His other health markers improved as well, including his bad cholesterol dropping 20 percent and his good cholesterol rising 20 percent. It may seem odd that a steady stream of cream-filled cake would decrease Haub’s bad cholesterol, but as Jackson Blatner of the American Dietetic Association pointed out, being overweight is the main issue with various other health risks, such as high cholesterol:

“When you lose weight, regardless of how you’re doing it — even if it’s with packaged foods, generally you will see these markers improve when weight loss has improved.”

Before his Twinkie diet, Haub tried a healthy diet that included the occasional unhealthy treat, and he wasn’t becoming healthier, which he feels is because he was eating too much, regardless of the mainly healthy foods he was eating.
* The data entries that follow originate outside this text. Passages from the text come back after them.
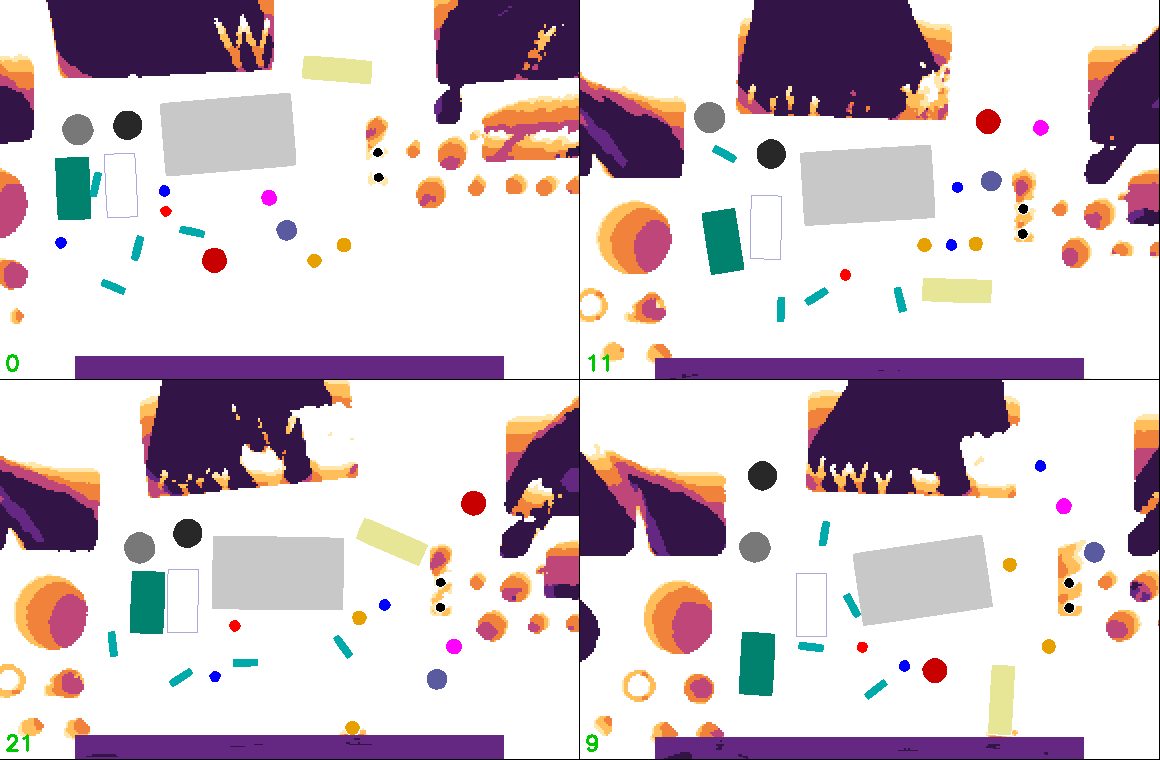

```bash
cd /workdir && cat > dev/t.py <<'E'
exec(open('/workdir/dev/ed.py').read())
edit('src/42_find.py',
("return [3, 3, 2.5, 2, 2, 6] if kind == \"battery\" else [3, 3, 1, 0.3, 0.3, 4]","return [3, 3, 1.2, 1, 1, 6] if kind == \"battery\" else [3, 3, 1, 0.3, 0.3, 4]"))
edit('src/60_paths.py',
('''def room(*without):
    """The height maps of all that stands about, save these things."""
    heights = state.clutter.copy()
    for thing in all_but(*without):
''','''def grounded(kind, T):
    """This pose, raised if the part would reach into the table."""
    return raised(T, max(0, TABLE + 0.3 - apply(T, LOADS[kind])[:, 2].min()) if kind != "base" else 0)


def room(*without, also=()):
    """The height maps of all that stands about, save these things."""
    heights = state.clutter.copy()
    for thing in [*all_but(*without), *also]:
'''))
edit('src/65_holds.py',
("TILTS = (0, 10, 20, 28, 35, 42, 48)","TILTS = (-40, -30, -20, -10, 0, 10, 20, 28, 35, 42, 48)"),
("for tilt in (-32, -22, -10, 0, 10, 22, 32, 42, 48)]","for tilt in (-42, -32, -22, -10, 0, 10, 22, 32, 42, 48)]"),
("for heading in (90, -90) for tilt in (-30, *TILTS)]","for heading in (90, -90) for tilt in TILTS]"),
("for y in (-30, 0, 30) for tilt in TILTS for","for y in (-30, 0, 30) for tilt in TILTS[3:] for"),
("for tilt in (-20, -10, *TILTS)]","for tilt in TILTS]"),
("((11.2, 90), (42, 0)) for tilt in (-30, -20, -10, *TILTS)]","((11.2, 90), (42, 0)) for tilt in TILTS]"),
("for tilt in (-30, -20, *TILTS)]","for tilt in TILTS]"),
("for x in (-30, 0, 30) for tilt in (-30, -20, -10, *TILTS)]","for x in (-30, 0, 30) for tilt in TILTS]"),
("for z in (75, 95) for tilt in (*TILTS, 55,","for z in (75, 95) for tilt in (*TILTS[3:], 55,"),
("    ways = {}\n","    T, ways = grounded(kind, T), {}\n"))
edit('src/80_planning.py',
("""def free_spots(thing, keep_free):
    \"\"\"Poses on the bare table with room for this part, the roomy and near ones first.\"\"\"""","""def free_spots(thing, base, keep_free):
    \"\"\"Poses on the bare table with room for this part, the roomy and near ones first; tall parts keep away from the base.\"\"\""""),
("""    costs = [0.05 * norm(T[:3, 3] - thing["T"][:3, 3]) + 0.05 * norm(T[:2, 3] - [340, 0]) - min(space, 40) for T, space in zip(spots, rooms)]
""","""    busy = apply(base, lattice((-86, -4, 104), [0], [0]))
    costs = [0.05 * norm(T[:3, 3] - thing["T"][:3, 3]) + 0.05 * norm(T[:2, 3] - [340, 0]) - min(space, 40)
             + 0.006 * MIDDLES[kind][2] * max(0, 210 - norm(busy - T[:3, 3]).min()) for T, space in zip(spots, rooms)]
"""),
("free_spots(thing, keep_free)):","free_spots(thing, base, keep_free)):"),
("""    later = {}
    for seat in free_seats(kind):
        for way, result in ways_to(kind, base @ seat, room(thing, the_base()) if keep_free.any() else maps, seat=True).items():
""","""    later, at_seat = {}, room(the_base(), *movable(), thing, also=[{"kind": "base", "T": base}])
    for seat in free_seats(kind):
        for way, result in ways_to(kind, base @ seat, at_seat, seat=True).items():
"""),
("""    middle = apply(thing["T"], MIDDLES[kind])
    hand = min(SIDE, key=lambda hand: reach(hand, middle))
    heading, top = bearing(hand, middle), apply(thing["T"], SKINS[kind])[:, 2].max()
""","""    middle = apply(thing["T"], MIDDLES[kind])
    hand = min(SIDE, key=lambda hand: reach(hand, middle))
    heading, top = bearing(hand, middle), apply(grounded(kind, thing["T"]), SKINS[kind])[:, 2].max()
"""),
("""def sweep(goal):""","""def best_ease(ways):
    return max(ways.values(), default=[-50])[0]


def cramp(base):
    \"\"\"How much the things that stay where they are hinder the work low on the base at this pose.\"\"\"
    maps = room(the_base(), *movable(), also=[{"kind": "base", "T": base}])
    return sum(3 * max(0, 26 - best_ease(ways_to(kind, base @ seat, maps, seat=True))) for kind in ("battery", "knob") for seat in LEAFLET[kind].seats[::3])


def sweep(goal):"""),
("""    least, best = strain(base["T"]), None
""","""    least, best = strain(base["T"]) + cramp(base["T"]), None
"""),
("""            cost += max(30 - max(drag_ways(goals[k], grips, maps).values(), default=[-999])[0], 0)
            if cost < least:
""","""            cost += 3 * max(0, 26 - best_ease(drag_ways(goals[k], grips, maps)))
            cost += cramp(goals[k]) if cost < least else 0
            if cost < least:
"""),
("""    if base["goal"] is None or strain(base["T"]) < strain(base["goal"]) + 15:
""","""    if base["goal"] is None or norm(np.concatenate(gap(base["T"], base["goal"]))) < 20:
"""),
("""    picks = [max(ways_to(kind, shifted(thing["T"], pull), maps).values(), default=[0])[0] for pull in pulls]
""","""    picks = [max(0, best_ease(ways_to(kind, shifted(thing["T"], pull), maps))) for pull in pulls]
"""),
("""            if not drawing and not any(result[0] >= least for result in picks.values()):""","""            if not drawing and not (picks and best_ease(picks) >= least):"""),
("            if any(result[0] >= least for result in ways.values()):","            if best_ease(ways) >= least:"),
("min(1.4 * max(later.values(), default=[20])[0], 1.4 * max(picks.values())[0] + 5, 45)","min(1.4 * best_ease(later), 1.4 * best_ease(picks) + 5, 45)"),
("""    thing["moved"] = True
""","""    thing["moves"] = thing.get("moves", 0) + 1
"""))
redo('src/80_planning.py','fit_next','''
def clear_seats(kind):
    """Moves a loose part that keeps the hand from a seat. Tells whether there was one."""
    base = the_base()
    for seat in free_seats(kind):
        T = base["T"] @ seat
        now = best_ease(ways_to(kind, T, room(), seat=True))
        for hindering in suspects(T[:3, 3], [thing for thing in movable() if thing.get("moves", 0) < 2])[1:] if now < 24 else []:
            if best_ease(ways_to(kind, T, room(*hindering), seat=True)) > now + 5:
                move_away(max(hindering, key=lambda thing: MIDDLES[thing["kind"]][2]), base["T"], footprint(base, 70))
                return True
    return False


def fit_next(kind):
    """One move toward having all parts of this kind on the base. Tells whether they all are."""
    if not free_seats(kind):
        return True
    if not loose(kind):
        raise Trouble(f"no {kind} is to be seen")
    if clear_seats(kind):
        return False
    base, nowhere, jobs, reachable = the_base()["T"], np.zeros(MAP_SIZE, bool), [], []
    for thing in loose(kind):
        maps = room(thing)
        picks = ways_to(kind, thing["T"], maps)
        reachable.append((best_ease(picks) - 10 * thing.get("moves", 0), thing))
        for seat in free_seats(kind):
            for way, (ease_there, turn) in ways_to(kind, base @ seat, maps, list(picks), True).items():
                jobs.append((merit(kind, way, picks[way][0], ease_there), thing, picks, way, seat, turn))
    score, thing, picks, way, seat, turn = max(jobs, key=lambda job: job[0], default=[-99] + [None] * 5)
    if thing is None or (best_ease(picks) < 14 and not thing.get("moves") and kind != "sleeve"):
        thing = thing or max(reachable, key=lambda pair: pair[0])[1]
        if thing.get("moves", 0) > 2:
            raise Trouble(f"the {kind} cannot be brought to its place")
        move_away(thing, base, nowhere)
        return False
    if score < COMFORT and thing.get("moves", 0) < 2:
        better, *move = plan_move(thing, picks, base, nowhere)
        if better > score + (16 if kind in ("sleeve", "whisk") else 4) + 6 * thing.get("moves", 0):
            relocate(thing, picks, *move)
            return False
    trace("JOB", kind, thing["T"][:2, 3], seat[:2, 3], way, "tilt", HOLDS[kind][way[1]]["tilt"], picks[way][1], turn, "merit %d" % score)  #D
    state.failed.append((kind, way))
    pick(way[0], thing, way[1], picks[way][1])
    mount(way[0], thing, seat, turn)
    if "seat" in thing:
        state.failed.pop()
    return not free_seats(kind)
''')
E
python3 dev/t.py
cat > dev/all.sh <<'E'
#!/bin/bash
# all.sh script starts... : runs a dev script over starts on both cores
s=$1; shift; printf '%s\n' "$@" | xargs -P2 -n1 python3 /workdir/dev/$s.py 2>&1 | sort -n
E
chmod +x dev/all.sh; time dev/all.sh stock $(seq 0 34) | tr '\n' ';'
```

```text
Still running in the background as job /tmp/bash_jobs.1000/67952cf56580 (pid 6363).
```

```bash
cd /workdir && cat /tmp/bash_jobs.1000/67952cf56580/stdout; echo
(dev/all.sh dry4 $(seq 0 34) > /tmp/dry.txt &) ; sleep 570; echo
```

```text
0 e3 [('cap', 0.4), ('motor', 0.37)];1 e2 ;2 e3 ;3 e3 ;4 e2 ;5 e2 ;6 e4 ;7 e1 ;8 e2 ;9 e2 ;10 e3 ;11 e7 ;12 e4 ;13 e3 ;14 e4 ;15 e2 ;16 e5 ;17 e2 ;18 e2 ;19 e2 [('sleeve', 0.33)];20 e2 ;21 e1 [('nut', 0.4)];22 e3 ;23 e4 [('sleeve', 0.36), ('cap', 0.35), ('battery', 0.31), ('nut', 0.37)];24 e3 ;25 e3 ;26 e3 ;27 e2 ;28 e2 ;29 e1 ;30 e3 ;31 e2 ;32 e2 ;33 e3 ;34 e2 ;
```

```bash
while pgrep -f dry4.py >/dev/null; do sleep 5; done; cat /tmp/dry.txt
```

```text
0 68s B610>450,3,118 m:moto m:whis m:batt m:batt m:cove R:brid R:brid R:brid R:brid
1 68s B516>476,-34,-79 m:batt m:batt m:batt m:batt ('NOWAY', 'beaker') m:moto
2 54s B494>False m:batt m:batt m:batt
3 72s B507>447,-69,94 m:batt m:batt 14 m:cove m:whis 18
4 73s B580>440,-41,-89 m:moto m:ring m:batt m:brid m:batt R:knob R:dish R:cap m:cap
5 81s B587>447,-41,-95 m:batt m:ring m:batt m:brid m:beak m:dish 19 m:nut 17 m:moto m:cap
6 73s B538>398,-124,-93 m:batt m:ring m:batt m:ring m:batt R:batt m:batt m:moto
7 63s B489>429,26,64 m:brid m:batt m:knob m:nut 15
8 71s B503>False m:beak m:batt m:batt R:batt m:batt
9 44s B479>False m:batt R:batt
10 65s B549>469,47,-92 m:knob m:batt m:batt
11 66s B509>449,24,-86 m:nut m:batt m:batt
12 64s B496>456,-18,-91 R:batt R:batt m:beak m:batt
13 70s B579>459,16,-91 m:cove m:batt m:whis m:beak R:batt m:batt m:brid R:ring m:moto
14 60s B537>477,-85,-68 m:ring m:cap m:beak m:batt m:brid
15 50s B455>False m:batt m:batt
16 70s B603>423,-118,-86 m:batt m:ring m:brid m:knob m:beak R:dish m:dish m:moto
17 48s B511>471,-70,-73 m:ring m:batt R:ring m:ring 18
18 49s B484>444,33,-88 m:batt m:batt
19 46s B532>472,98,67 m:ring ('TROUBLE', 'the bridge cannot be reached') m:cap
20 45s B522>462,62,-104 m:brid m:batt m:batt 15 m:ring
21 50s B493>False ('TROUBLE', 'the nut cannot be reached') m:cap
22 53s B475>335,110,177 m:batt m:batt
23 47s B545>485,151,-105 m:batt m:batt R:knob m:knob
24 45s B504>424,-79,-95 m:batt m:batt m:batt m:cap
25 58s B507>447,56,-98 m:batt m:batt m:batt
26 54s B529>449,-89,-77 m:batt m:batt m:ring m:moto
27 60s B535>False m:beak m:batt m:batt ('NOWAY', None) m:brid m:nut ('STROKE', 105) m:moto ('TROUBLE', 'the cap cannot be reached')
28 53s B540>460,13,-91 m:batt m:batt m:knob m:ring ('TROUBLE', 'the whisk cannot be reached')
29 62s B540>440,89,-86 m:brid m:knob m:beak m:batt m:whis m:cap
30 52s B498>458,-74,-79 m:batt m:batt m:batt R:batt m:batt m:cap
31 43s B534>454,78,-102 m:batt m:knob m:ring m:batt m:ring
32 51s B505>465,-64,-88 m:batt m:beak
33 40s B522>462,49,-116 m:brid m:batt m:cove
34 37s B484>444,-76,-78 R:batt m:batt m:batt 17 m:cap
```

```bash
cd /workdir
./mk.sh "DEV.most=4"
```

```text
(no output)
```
As someone who has been regularly visiting a gym for over a decade and having grown up with a bodybuilder father and nutritionist mother, the results of Haub’s experiment aren’t surprising in the least. When I first started working out, I couldn’t gain weight no matter what I tried. I asked a large amount of people at the few gyms I attended at the time, and the advice received has always stuck out: Eat everything. The first (extremely in-shape) person I asked told me to buy a box of bakery cupcakes from the local grocery store and eat that after lunch a few times a week. The next (very ripped and cut) person I asked told me he ate a tub of chocolate pudding a few times a week after dinner. The message was clear: So long as you’re correctly working out, the type of food you eat doesn’t matter as much as you may think. This sentiment applies to Haub’s experiment: So long as you aren’t eating enough, you’ll lose weight. It’s common sense, for the most part. If the only thing you eat each day is one McRib, its less-than-stellar nutritional value won’t really pack on the pounds since one McRib isn’t even close to the amount of food a person is supposed to eat per day.

Even professional athletes, people whose job it is to be fit and healthy, follow the seemingly wacky advice I received when I first started working out. As mentioned in this article, Dwight Howard, center for the NBA’s Orlando Magic, sometimes eats McDonald’s before a game (in the case of that article, two Quarter Pounders, a large fry, and a large Sprite), and he looks like this:

If Haub continued his Twinkie diet, it is also possible that he would reach a light enough weight to where the unhealthy Twinkies would actually begin to put weight back onto his body, rather than continue the loss.

Yes, eating healthy will quicken weight loss and lessen health risks, but Haub, Dwight, a lifetime of advice from gym rats and common sense prove that eating the occasional cream-filled cake or greasy burger isn’t anything over which to fret, and it’s the amount of food eaten and amount of physical activity performed that are the real catalysts of weight loss.